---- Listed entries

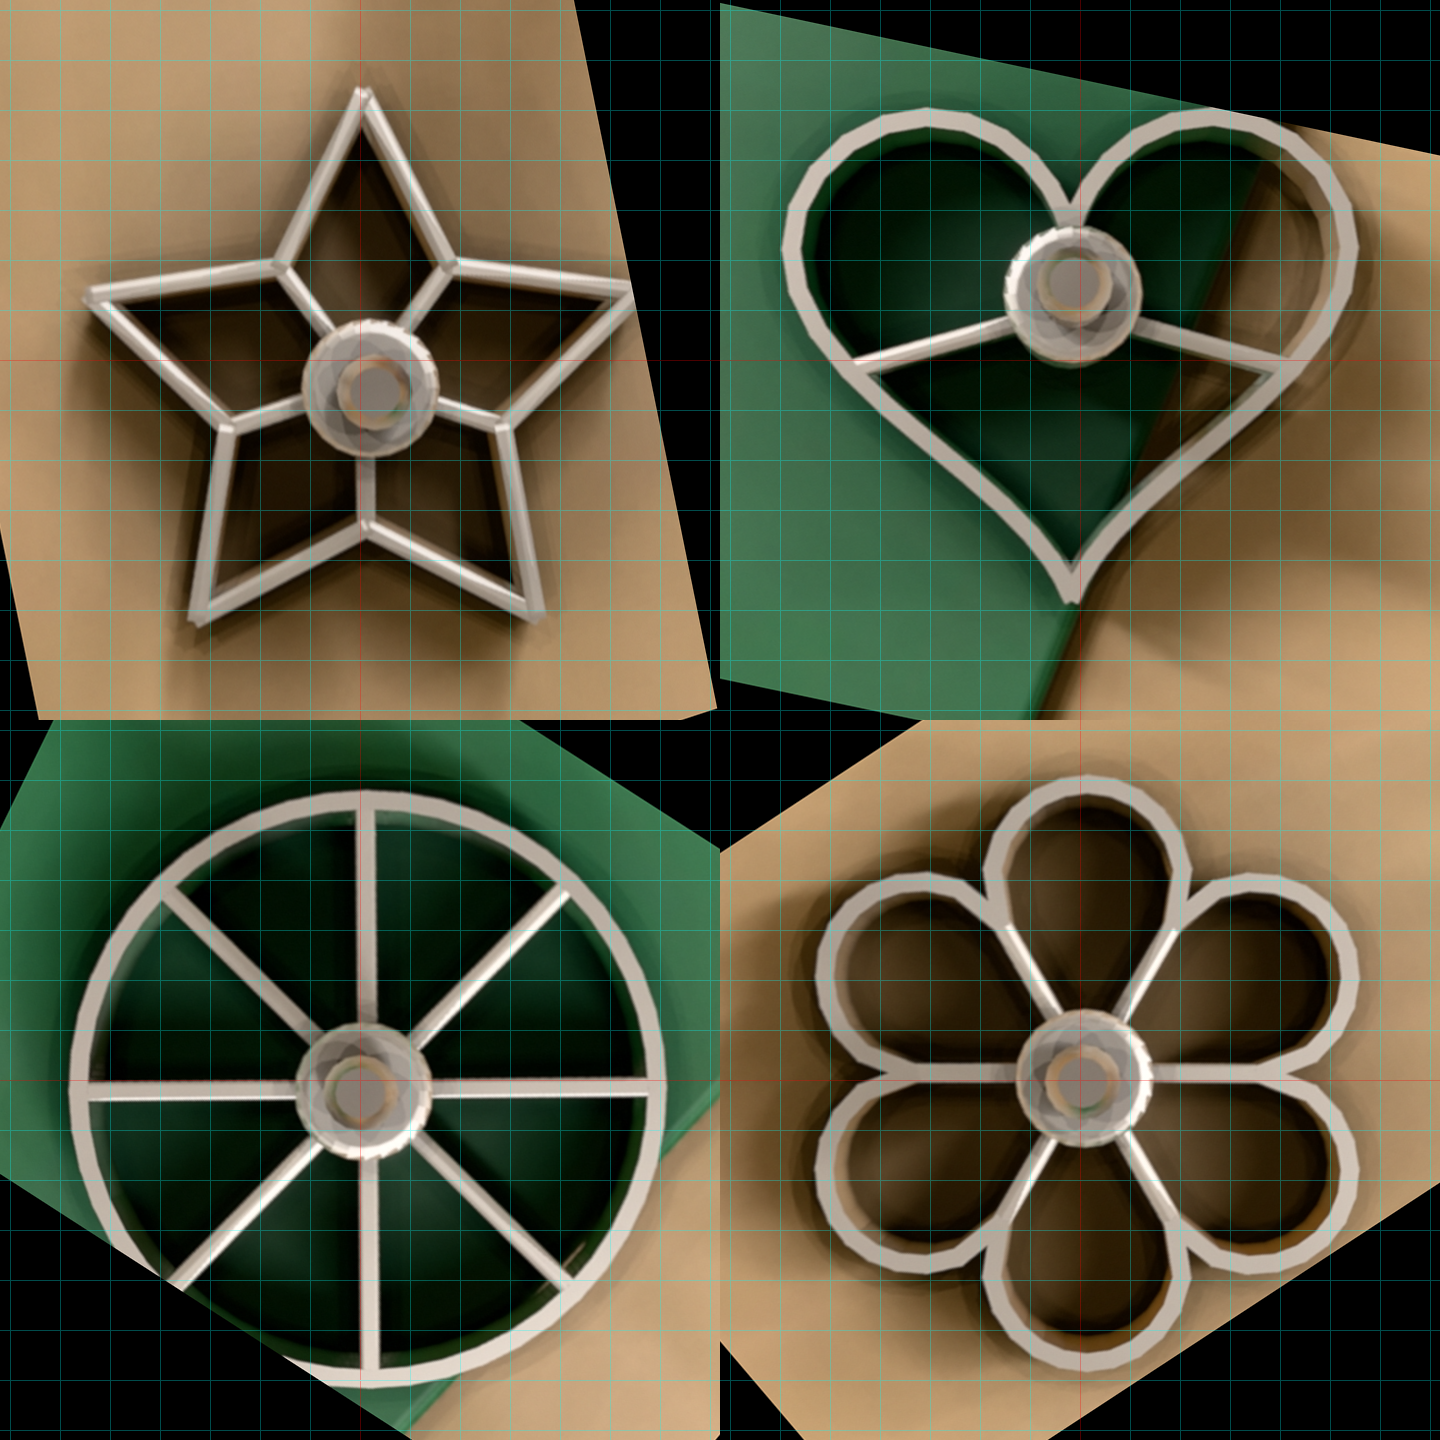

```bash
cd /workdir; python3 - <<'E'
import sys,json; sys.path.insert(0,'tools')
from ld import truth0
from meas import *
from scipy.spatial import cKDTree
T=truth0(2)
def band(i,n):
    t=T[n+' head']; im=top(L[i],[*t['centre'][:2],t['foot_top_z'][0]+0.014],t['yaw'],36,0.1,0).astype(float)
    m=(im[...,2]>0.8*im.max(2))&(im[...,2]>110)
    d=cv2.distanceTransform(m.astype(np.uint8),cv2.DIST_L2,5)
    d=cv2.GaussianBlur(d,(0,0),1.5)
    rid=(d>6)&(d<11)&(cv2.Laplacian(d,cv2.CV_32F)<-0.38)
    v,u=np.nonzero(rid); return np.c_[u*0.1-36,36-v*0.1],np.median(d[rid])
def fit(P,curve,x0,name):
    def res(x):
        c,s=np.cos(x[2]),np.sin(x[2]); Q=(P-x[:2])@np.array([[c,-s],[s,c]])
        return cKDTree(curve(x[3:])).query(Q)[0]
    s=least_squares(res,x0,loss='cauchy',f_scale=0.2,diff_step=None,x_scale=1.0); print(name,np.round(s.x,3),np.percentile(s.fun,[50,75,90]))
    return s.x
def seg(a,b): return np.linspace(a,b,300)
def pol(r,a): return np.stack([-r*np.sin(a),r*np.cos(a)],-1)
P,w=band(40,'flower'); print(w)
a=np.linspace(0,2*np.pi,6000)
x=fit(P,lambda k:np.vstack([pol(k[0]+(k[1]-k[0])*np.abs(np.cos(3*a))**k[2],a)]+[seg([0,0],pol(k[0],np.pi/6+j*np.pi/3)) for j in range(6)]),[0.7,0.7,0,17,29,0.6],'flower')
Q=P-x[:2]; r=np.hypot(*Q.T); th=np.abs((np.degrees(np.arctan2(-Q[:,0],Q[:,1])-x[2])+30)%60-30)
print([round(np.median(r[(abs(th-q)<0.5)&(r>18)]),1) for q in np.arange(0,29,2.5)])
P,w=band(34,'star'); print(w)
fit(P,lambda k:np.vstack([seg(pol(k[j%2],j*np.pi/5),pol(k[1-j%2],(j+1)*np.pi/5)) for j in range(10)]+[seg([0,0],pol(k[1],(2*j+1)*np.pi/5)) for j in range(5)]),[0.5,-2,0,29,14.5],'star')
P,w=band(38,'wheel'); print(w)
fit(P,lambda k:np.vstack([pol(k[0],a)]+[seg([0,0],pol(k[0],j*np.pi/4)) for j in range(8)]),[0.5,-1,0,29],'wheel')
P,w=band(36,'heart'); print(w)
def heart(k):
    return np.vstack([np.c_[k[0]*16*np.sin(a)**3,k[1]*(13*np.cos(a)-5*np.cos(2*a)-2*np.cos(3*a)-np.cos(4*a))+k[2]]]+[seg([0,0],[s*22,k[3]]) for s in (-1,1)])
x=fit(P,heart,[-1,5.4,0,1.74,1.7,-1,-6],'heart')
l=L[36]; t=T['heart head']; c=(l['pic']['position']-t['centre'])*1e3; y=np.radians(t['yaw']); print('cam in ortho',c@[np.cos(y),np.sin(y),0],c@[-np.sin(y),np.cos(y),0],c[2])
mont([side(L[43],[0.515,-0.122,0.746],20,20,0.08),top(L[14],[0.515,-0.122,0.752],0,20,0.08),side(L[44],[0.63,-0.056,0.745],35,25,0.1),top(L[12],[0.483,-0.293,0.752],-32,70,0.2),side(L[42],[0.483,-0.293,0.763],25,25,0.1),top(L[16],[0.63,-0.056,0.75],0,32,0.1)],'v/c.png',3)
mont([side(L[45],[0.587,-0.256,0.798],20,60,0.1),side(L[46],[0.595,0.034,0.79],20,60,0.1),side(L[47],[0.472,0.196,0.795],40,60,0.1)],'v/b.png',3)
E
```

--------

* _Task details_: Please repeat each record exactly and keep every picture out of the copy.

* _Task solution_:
```bash
cd /workdir; python3 - <<'E'
import sys,json; sys.path.insert(0,'tools')
from ld import truth0
from meas import *
from scipy.spatial import cKDTree
T=truth0(2)
def band(i,n):
    t=T[n+' head']; im=top(L[i],[*t['centre'][:2],t['foot_top_z'][0]+0.014],t['yaw'],36,0.1,0).astype(float)
    m=(im[...,2]>0.8*im.max(2))&(im[...,2]>110)
    d=cv2.distanceTransform(m.astype(np.uint8),cv2.DIST_L2,5)
    d=cv2.GaussianBlur(d,(0,0),1.5)
    rid=(d>6)&(d<11)&(cv2.Laplacian(d,cv2.CV_32F)<-0.38)
    v,u=np.nonzero(rid); return np.c_[u*0.1-36,36-v*0.1],np.median(d[rid])
def fit(P,curve,x0,name):
    def res(x):
        c,s=np.cos(x[2]),np.sin(x[2]); Q=(P-x[:2])@np.array([[c,-s],[s,c]])
        return cKDTree(curve(x[3:])).query(Q)[0]
    s=least_squares(res,x0,loss='cauchy',f_scale=0.2,diff_step=None,x_scale=1.0); print(name,np.round(s.x,3),np.percentile(s.fun,[50,75,90]))
    return s.x
def seg(a,b): return np.linspace(a,b,300)
def pol(r,a): return np.stack([-r*np.sin(a),r*np.cos(a)],-1)
P,w=band(40,'flower'); print(w)
a=np.linspace(0,2*np.pi,6000)
x=fit(P,lambda k:np.vstack([pol(k[0]+(k[1]-k[0])*np.abs(np.cos(3*a))**k[2],a)]+[seg([0,0],pol(k[0],np.pi/6+j*np.pi/3)) for j in range(6)]),[0.7,0.7,0,17,29,0.6],'flower')
Q=P-x[:2]; r=np.hypot(*Q.T); th=np.abs((np.degrees(np.arctan2(-Q[:,0],Q[:,1])-x[2])+30)%60-30)
print([round(np.median(r[(abs(th-q)<0.5)&(r>18)]),1) for q in np.arange(0,29,2.5)])
P,w=band(34,'star'); print(w)
fit(P,lambda k:np.vstack([seg(pol(k[j%2],j*np.pi/5),pol(k[1-j%2],(j+1)*np.pi/5)) for j in range(10)]+[seg([0,0],pol(k[1],(2*j+1)*np.pi/5)) for j in range(5)]),[0.5,-2,0,29,14.5],'star')
P,w=band(38,'wheel'); print(w)
fit(P,lambda k:np.vstack([pol(k[0],a)]+[seg([0,0],pol(k[0],j*np.pi/4)) for j in range(8)]),[0.5,-1,0,29],'wheel')
P,w=band(36,'heart'); print(w)
def heart(k):
    return np.vstack([np.c_[k[0]*16*np.sin(a)**3,k[1]*(13*np.cos(a)-5*np.cos(2*a)-2*np.cos(3*a)-np.cos(4*a))+k[2]]]+[seg([0,0],[s*22,k[3]]) for s in (-1,1)])
x=fit(P,heart,[-1,5.4,0,1.74,1.7,-1,-6],'heart')
l=L[36]; t=T['heart head']; c=(l['pic']['position']-t['centre'])*1e3; y=np.radians(t['yaw']); print('cam in ortho',c@[np.cos(y),np.sin(y),0],c@[-np.sin(y),np.cos(y),0],c[2])
mont([side(L[43],[0.515,-0.122,0.746],20,20,0.08),top(L[14],[0.515,-0.122,0.752],0,20,0.08),side(L[44],[0.63,-0.056,0.745],35,25,0.1),top(L[12],[0.483,-0.293,0.752],-32,70,0.2),side(L[42],[0.483,-0.293,0.763],25,25,0.1),top(L[16],[0.63,-0.056,0.75],0,32,0.1)],'v/c.png',3)
mont([side(L[45],[0.587,-0.256,0.798],20,60,0.1),side(L[46],[0.595,0.034,0.79],20,60,0.1),side(L[47],[0.472,0.196,0.795],40,60,0.1)],'v/b.png',3)
E
```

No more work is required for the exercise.